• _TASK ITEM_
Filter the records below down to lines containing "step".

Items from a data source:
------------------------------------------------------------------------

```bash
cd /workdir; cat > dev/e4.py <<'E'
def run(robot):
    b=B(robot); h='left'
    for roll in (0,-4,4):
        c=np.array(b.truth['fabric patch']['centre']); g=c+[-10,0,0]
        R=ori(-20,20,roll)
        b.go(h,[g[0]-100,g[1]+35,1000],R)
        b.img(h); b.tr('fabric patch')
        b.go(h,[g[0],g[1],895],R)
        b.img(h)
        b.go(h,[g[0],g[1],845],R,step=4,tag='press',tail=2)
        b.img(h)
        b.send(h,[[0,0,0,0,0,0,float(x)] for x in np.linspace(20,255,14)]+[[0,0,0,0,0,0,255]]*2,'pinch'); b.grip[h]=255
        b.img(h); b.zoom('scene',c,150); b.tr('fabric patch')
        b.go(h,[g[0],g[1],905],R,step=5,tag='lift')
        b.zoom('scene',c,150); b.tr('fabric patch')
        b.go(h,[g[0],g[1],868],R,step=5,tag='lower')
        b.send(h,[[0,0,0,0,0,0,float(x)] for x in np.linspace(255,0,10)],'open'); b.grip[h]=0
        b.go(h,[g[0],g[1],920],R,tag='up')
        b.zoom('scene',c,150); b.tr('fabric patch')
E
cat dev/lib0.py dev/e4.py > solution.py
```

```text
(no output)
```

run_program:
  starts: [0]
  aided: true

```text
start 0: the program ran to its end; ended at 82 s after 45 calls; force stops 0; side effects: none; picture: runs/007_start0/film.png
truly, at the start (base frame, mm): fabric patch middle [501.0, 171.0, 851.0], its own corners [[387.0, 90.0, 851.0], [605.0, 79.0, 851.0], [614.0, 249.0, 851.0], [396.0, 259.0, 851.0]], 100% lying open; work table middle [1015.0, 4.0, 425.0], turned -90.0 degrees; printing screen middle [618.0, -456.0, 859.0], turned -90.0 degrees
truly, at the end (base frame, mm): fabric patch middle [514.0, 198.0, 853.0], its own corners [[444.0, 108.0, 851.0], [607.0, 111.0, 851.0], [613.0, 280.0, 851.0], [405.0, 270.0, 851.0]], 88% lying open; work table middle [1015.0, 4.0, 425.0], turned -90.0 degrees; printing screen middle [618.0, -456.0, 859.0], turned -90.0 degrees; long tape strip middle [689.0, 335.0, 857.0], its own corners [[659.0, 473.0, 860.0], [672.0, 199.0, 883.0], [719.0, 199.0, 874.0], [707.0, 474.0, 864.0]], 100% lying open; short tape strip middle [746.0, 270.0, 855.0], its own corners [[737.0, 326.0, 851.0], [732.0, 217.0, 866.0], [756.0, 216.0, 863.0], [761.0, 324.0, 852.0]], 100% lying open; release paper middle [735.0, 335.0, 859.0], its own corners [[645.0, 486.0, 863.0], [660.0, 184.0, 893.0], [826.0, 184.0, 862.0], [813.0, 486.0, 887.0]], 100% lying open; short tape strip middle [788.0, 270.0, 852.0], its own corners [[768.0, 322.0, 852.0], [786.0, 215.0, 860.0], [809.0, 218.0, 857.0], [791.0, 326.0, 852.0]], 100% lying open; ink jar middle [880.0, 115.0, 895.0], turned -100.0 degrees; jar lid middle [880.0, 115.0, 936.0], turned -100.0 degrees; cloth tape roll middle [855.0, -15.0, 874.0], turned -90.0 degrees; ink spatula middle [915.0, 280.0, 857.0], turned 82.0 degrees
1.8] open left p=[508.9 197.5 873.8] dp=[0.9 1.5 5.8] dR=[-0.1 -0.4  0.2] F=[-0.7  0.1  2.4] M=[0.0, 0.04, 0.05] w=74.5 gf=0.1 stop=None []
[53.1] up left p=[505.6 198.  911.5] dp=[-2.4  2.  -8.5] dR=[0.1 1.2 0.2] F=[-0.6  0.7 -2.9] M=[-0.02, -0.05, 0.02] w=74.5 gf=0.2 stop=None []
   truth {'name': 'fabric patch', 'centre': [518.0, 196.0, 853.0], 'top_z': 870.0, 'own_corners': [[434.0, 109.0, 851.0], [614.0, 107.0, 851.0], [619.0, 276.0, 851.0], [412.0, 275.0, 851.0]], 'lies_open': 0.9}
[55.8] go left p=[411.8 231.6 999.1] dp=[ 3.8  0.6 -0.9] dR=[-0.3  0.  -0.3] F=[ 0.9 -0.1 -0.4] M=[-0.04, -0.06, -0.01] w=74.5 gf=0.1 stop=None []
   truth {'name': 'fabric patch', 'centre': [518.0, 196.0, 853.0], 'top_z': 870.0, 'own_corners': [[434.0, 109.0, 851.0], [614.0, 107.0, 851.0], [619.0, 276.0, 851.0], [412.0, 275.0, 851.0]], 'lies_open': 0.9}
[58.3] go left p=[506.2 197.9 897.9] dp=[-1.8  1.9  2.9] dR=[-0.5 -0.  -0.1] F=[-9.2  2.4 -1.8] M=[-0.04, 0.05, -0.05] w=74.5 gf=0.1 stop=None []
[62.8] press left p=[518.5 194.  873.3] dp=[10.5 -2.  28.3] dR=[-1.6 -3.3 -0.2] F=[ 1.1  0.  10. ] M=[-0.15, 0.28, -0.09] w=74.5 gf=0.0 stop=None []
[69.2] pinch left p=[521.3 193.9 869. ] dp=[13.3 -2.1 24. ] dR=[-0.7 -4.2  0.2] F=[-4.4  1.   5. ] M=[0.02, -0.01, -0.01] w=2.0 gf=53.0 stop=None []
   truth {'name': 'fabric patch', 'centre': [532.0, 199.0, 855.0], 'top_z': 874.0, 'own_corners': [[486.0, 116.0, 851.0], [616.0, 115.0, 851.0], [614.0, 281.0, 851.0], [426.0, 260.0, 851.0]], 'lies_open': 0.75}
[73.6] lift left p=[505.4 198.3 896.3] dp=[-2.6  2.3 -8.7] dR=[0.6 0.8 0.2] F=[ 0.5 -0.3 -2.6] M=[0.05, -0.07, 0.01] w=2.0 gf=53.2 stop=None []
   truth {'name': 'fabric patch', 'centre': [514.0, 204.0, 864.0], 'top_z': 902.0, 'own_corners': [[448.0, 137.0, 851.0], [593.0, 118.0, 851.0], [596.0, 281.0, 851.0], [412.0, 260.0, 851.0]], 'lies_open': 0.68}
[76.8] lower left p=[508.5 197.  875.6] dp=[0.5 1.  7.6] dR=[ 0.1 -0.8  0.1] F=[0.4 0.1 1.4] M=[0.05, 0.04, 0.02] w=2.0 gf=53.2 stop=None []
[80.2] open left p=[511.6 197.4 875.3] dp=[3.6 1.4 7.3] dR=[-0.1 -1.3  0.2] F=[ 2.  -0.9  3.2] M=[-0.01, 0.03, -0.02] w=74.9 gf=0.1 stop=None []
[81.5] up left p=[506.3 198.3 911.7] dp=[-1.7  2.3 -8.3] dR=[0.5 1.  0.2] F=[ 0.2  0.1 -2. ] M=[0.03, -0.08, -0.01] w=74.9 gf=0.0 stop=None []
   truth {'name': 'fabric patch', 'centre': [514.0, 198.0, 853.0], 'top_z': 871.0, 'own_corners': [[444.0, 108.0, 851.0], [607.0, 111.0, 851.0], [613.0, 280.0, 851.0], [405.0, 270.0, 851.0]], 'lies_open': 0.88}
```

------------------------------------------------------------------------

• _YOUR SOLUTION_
        b.go(h,[g[0],g[1],845],R,step=4,tag='press',tail=2)
        b.go(h,[g[0],g[1],905],R,step=5,tag='lift')
        b.go(h,[g[0],g[1],868],R,step=5,tag='lower')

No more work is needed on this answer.